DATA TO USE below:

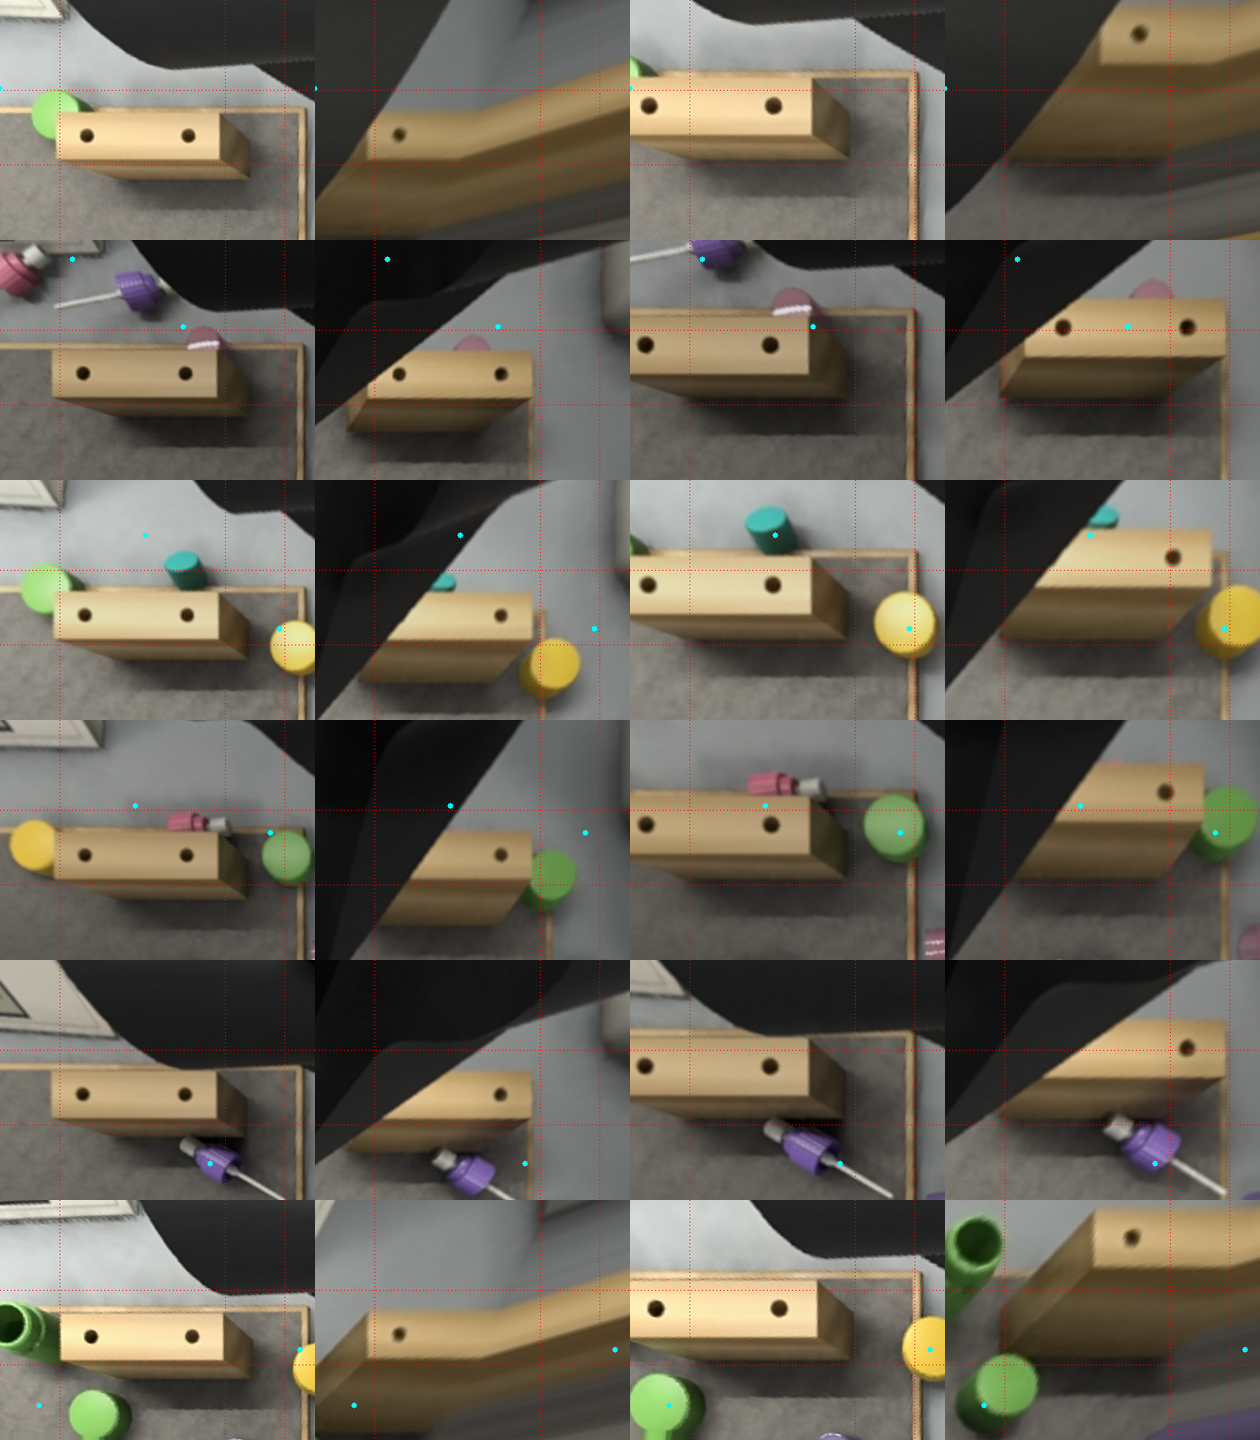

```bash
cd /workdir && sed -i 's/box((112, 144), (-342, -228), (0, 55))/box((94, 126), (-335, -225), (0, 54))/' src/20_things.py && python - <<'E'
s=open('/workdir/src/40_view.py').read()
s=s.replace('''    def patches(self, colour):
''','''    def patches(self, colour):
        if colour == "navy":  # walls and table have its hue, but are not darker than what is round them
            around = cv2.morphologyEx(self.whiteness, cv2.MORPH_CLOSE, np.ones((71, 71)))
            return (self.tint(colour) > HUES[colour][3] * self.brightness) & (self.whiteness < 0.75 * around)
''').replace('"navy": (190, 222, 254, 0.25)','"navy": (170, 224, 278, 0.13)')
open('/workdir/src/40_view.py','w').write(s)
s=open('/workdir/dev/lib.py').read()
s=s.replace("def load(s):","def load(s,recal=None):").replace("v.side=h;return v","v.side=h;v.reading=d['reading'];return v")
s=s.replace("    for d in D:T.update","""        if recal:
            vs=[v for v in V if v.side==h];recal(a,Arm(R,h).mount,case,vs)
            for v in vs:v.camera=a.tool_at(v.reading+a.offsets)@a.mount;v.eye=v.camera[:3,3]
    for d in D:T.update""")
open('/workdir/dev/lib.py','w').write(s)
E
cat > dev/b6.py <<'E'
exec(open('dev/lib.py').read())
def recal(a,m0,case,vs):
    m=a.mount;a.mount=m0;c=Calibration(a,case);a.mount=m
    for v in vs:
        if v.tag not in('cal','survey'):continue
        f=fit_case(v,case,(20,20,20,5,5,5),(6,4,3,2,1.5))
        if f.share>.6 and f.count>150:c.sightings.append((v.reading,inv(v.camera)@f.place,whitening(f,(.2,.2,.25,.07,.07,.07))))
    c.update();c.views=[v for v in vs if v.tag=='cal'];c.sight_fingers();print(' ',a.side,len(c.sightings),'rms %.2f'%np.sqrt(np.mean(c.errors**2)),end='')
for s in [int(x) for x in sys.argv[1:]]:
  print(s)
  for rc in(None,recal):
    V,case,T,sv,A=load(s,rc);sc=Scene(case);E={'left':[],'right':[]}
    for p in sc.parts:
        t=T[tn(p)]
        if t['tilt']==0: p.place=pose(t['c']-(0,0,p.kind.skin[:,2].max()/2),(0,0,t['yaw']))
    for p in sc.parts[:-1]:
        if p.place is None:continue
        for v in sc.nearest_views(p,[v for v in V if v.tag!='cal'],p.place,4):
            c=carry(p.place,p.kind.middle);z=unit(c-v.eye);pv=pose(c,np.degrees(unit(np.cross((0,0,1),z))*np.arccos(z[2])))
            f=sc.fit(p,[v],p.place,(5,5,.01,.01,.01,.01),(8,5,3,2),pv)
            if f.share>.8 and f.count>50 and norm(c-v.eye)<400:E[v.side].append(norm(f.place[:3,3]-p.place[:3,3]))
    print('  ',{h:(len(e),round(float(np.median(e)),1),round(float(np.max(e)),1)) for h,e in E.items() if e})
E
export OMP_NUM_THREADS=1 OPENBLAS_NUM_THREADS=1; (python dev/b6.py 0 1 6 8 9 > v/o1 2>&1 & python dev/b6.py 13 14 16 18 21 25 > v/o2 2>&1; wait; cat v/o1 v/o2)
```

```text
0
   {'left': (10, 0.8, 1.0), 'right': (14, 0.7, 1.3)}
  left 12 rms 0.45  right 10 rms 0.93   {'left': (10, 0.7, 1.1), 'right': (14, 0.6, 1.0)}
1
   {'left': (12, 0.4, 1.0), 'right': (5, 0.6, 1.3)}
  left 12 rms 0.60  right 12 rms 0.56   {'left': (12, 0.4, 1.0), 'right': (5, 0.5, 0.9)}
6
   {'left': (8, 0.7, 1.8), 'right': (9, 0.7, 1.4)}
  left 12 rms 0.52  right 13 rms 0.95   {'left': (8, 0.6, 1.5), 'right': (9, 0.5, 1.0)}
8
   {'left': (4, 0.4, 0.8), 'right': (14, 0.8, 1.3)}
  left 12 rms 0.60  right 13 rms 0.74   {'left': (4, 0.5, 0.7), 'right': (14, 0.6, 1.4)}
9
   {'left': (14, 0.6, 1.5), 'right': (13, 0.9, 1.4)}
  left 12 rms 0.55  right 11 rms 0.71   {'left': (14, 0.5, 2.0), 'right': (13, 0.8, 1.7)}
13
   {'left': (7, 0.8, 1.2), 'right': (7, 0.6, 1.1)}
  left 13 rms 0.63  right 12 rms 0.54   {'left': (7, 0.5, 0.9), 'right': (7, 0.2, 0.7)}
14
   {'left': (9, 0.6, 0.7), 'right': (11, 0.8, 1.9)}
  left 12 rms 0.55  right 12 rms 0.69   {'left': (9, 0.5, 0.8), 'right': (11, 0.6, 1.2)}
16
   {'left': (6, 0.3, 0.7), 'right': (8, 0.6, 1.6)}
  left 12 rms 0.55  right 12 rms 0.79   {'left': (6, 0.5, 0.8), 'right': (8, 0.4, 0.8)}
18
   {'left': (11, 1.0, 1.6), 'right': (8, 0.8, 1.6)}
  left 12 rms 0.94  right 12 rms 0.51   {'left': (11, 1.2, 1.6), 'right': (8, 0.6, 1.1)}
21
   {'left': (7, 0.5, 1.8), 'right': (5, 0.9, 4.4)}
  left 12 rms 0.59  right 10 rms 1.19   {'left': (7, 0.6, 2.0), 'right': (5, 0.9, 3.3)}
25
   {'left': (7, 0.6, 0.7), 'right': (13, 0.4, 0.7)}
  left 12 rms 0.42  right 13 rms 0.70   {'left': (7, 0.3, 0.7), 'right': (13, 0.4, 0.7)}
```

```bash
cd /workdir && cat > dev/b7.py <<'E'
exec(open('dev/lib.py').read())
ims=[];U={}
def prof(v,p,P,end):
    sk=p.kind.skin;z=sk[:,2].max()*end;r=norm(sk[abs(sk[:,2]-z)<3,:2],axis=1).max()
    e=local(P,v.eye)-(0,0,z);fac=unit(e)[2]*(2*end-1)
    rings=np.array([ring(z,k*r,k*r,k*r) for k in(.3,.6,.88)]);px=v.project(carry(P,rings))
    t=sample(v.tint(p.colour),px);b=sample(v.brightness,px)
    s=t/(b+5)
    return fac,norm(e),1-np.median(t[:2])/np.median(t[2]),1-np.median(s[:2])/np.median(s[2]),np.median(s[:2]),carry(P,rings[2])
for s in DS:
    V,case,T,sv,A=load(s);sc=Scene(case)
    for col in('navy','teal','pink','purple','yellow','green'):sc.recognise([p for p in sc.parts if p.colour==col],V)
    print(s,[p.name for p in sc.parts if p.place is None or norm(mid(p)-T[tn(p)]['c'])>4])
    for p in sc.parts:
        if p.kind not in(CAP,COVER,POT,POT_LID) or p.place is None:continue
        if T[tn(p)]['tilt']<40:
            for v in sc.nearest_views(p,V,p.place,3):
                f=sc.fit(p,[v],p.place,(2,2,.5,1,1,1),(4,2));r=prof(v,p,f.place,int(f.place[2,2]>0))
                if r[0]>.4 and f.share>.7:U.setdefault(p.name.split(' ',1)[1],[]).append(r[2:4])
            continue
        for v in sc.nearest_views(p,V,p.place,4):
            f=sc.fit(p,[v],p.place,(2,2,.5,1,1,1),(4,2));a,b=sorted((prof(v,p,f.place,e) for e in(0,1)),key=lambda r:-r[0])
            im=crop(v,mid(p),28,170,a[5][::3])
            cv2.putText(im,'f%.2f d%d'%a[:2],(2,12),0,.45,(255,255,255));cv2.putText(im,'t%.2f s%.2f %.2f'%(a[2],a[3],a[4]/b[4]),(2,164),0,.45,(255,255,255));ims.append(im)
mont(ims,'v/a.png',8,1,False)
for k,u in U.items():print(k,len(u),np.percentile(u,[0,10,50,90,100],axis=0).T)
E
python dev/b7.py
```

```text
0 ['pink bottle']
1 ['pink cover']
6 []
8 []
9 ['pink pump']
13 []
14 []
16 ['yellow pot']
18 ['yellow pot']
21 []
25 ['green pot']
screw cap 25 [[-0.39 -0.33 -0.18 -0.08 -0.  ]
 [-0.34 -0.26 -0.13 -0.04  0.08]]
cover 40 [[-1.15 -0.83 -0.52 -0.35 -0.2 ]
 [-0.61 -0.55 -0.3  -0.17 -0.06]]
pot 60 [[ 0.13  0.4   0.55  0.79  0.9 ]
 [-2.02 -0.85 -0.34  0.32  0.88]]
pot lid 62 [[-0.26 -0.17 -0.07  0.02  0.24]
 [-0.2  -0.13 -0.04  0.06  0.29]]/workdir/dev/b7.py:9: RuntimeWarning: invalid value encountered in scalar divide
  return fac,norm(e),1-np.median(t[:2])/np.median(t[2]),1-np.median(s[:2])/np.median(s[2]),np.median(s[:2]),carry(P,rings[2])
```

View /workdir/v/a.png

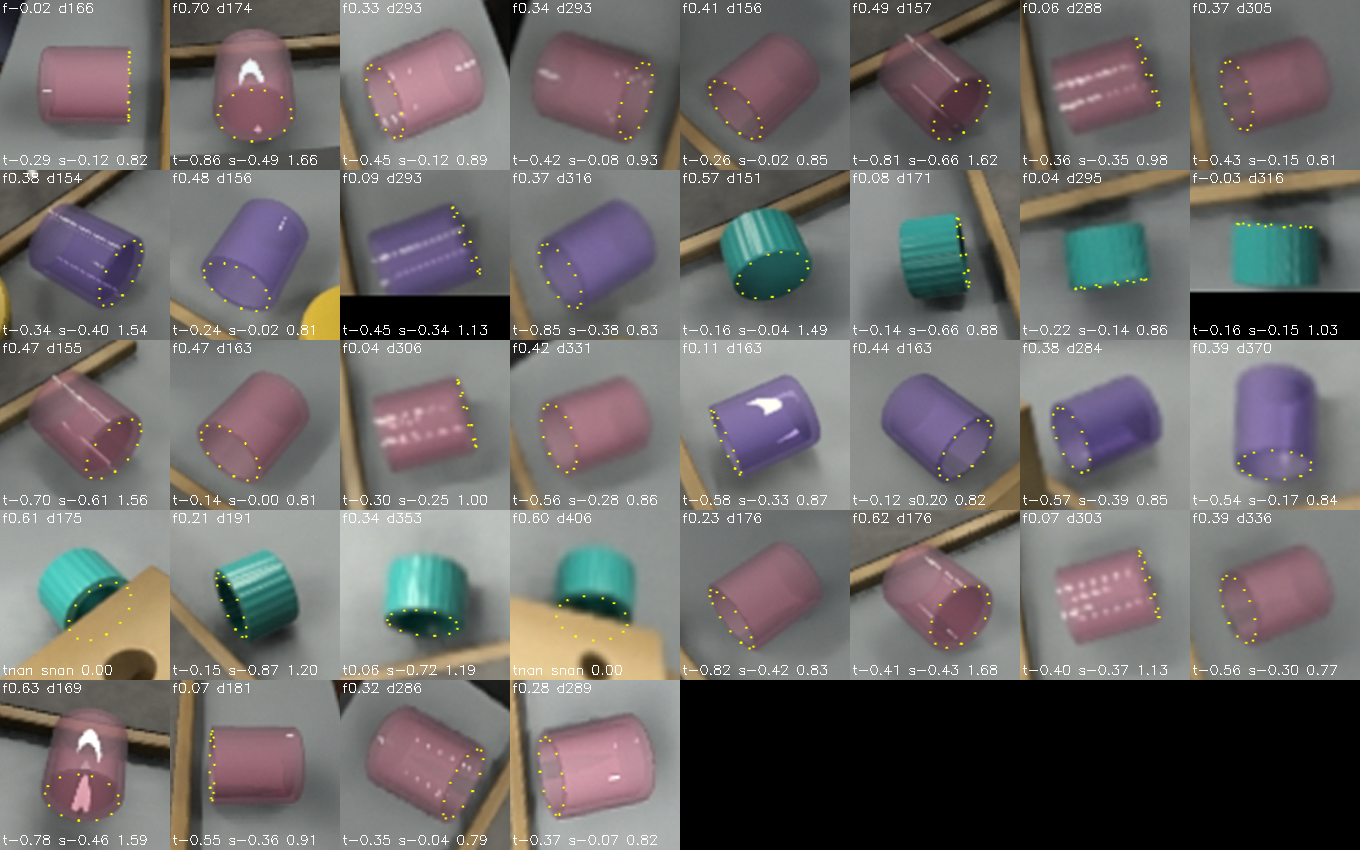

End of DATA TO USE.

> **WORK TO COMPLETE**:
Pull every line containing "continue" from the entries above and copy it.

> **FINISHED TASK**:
        if v.tag not in('cal','survey'):continue
        if p.place is None:continue
        if p.kind not in(CAP,COVER,POT,POT_LID) or p.place is None:continue
            continue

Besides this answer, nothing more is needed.